If we are to turn vision into delivery, we need to work across three key divides that hold places back.
Policy and delivery
Strategies and policies give direction, but it do not deliver by themselves. All too often, the people who write policy and the people who make it happen are separated by layers of process, funding rules, and institutional culture. The result is a “valley of death” where good ideas falter because no one is responsible for carrying them across the gap.
Bridging that space is about more than governance or reporting. It means having people who can translate intentions into actions, who understand both the pressures of the frontline and the priorities of the centre, and who are trusted by both.
Where those connections are made, delivery becomes less about compliance and more about shared purpose. That is when strategies start to create real change rather than just more paper.
Public and private
No single sector can make a place thrive. The public sector provides vision, purpose, and accountability; the private sector brings investment, innovation and pace. Yet their conversations often take place in parallel rather than together.
Real progress happens when both sides recognise what they need from one another and start to work to a shared story. That means aligning incentives, but it also means building trust and creating relationships where challenge is constructive and success is shared.

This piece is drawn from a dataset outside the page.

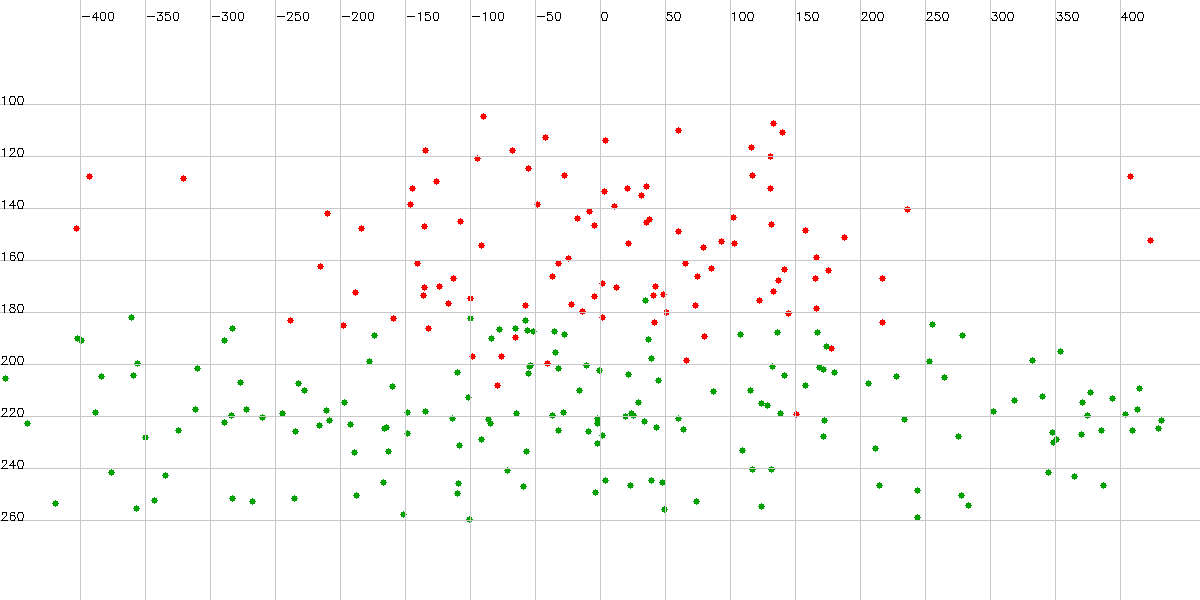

I have seen first-hand how powerful those partnerships can be when they are built on honesty and respect, rather than procurement and performance management. The language of return on investment and the language of social value do not have to compete. They can reinforce one another when guided by a clear understanding of what success looks like for a place and the people who live there.
Local and national
Local ambition relies on national frameworks, and national policy relies on local delivery. I have worked a lot of my career and this intersection and seen these layers work in isolation, or even at cross purposes.
The best results come when the national understands the local, and the local can shape the national. This feedback loop rarely happens by accident; it needs people who can see both horizons and make the connections between them.
As devolution gathers pace, and new tiers are introduced, we will need many more of those connectors. People who can link policy with practice and bring coherence to systems that are still evolving.
Why it matters
The next decade will be decisive for how we shape the future of our towns, cities and communities. The pressures of demographic change, economic transition and environmental challenge will not ease, and public resources will continue to be stretched.
The UK is full of people who care deeply about the places they live and work in, and who have the knowledge and creativity to make them thrive. We need to find a way to stop being less than the sum of our parts, and become greater than them again.
We’ll do this by joining up well: between national and local, public and private, policy and delivery. By using our collective power to turn ambition into action.
That is the work I want PlaceSense to contribute to, alongside others who share the same sense of purpose. The more we can listen, learn and link our efforts, the more we can make progress that lasts.
When connections are made, we do more than make better plans. We create stronger, fairer and more confident places. Places that not only function but genuinely feel like home.